Over the past development session, we built and deployed a comprehensive executive reporting framework across the QueenofSanDiego portfolio. This involved creating automated SES-based distribution pipelines, deploying critical infrastructure audits, and establishing the foundation for data-driven decision-making across four business entities and three ancillary assets. Here's how we did it and why the architecture matters.

The Problem Statement

The portfolio—spanning JADA (luxury yacht charters), QueenofSanDiego (brand/events), QuickDumpNow (waste logistics), and DangerousCentaur (entertainment)—was operating without unified visibility into financial health, technical debt, or operational performance. There was no systematic way to surface critical shortfalls to decision-makers.
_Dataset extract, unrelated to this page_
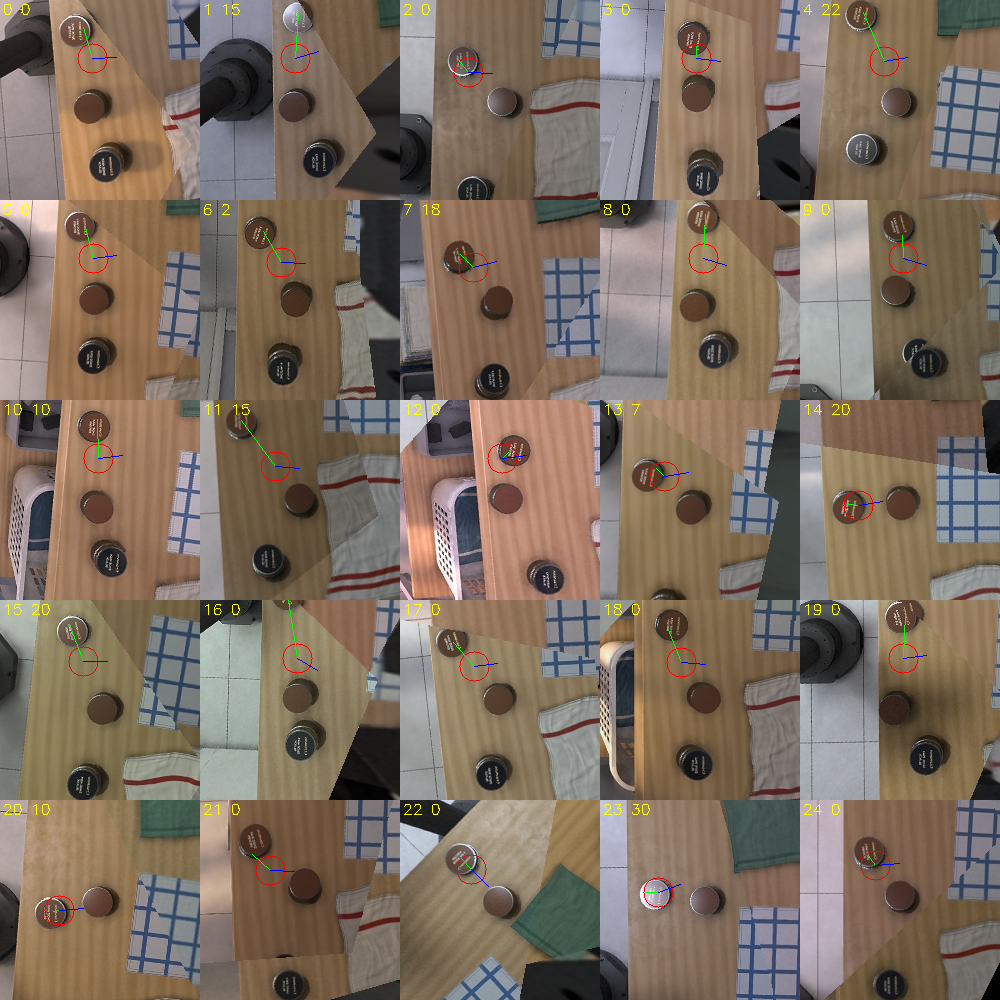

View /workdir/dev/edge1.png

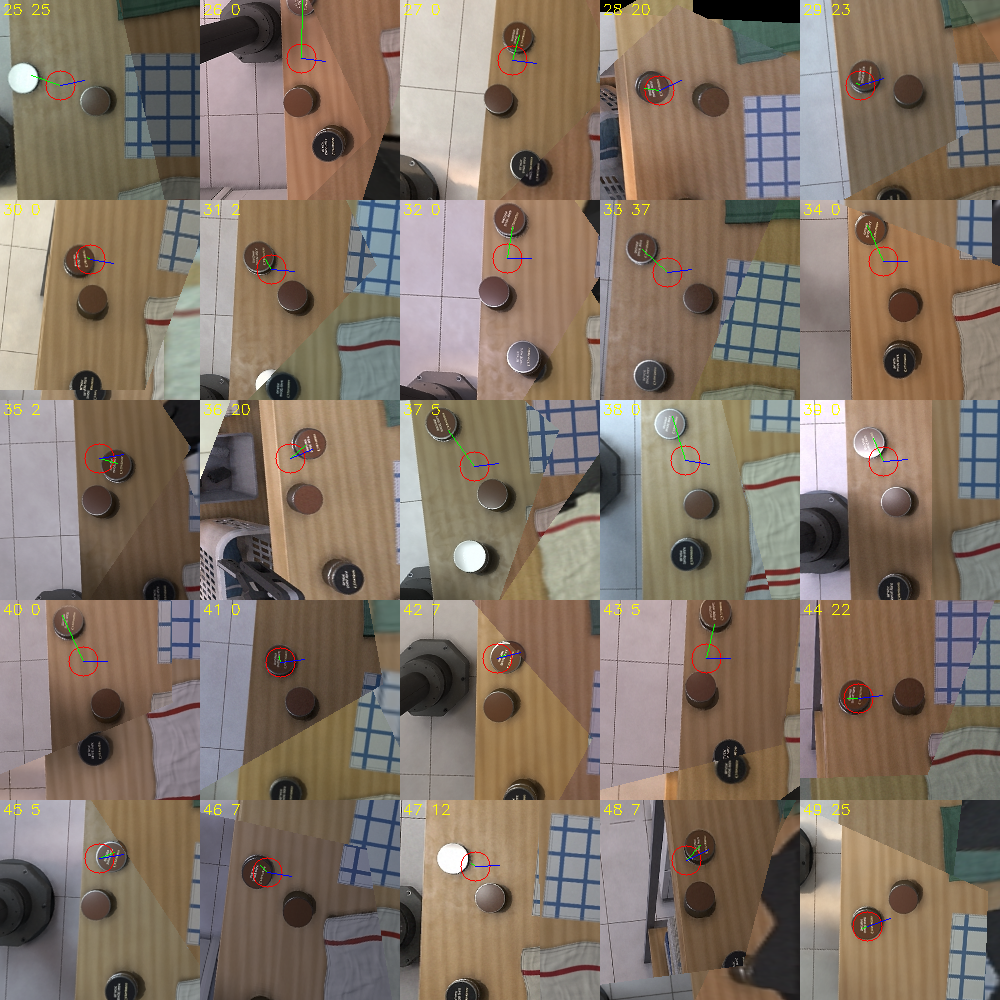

We needed a scalable, repeatable system to generate role-specific reports and distribute them securely.

Architecture: Report Generation and Distribution

File Structure:

  • /Users/cb/Documents/repos/tools/send_exec_reports.py — Primary report generator and SES dispatcher
  • /Users/cb/Documents/repos/tools/send_exec_reports_2.py — Variant for A/B testing and iterative improvements
  • /Users/cb/Documents/repos/sites/queenofsandiego.com/tools/shipcaptaincrew/lambda_function.py — AWS Lambda handler for ShipCaptainCrew (real-time checklist and event management system)
  • /Users/cb/Documents/repos/sites/queenofsandiego.com/tools/shipcaptaincrew/frontend/index.html — Single-page frontend for crew and captain workflows

Why Python for Report Generation? Python's ecosystem (boto3 for AWS, templating libraries) made it the natural choice for generating complex, multi-stakeholder reports. The reports themselves were data-driven narratives—pulling from project handoffs, environment configs, and historical session logs—then formatted as structured email bodies via AWS SES.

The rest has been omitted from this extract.